Текст книги "Книга скорбящей коровы"
Автор книги: Уолтер Уангерин
Жанр:
Классическое фэнтези
сообщить о нарушении
Текущая страница: 6 (всего у книги 16 страниц)
Часть Вторая
Глава одиннадцатая. Кокатрисс правит своей страной к полному ее разорению
Кокатрисс не только не предал земле кости своего отца, но, похоже, и не вспомнил о них ни разу. День и ночь нетронутым лежал Сенеке шероховатой кучкой слева от дверей Курятника. Таким благоприятным случаем воспользовались мясные мухи: они пробрались под его перья и отложили на его дряхлой плоти тысячи крошечных желтых яиц, а когда пришел срок, в теле его закопошились личинки. Они ели его глаза, пока Сенеке не уставился в небеса пустыми глазницами; они ели его язык, и Сенеке онемел; они заползли в его старое, одеревеневшее сердце; они поселились в сморщенном мешочке его желудка. Они остались единственной жизнью в Петухе-Повелителе – да и это совсем ненадолго, потому что Сенеке умер полностью истощенным, почти без мяса на костях.
В стране воцарился смрад. Бедные животные хныкали и затыкали носы. Везде они давились, везде их тошнило.
Есть стало невозможно. А самые малые и самые слабые из них заболели и начали умирать. Само по себе зловоние это было настолько гнетущим, что маленькие сердца просто не могли выносить его и переставали биться. То была не чума, потому что не было ее признаков у умирающих. Невероятно, но это был просто запах – мерзкий, густой, ядовитый и ужасно гнилой.

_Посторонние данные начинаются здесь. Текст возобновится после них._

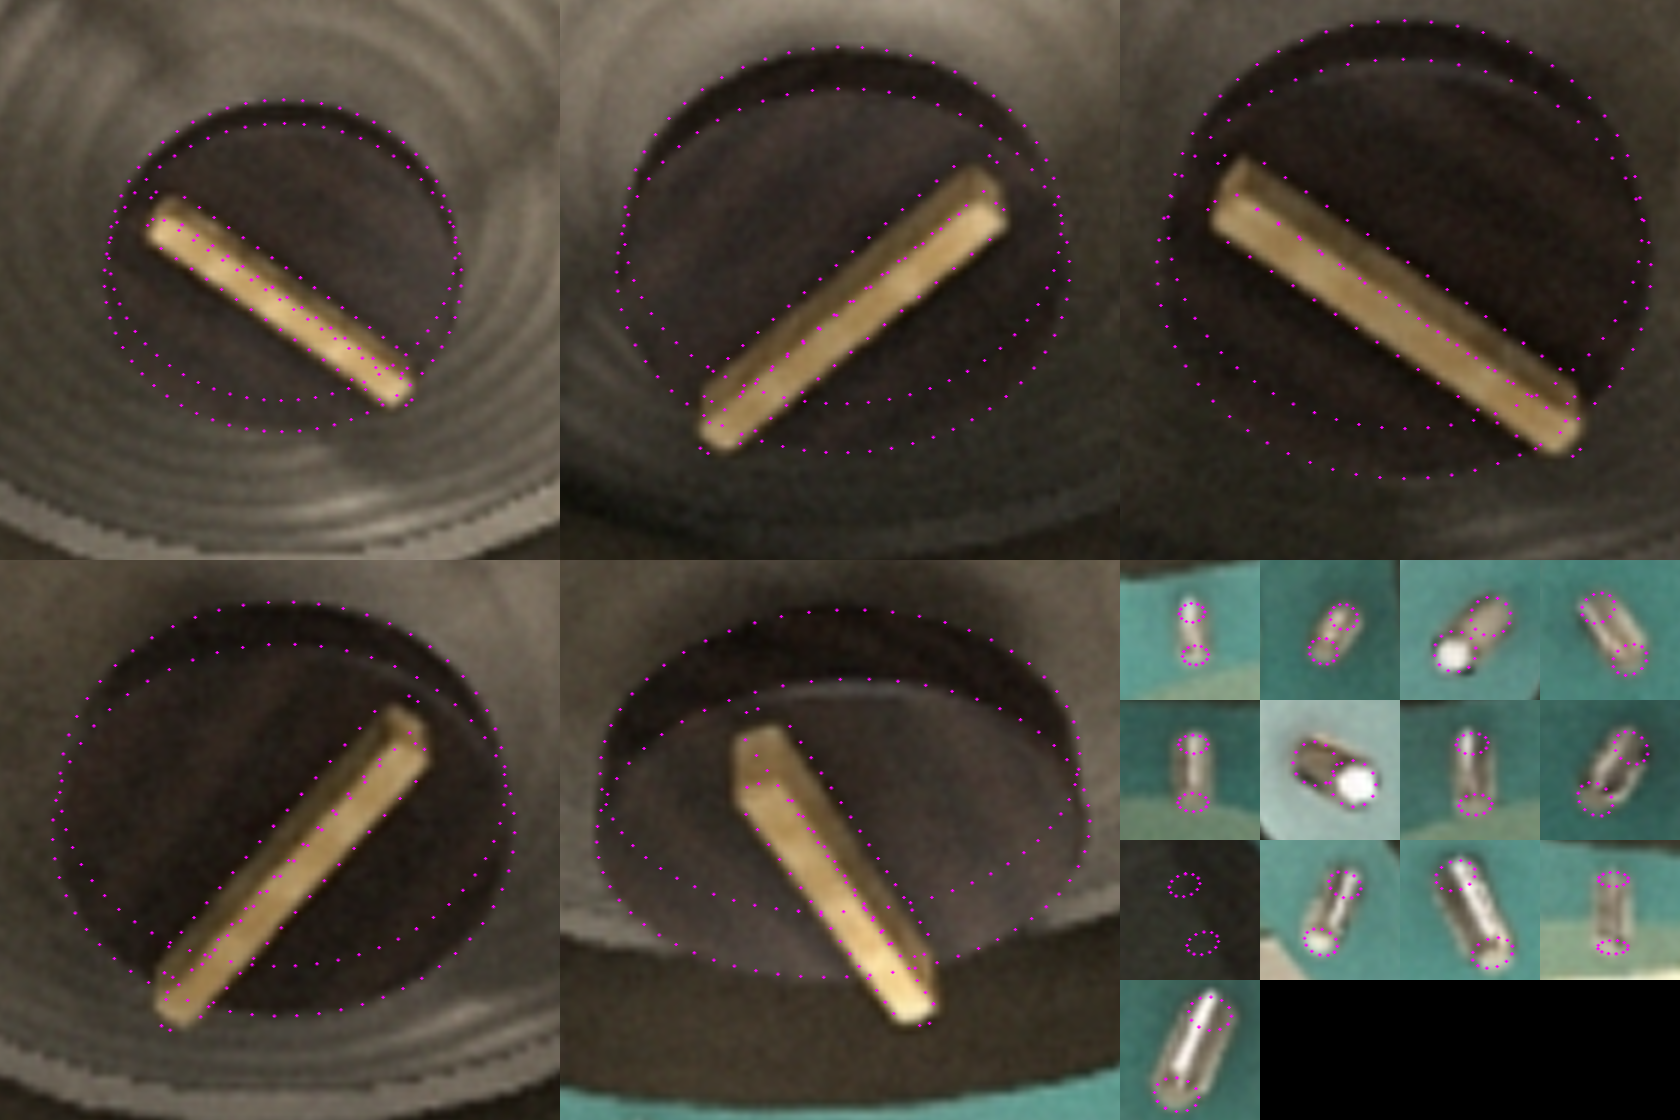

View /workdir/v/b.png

А потому те животные, что еще сохранили ясность в мыслях, организовали Комитет, поручив ему отнести петицию Кокатриссу – другого Повелителя у них не было.
Они обнаружили его не в Курятнике. Туда он не заходил с тех пор, как Сенеке замертво упал у порога. Они нашли его праздно сидящим под огромным дубом, что рос недалеко от реки. Рядом с ним припала к земле Жаба, та самая, что высиживала кожистое яйцо Кокатрисса. Но никто не поприветствовал Комитет, когда он приблизился, и никто не дал ему разрешения изложить свое дело.
– Э-э-э, – сказал Кабан, копаясь рылом в земле, – мы вот пришли.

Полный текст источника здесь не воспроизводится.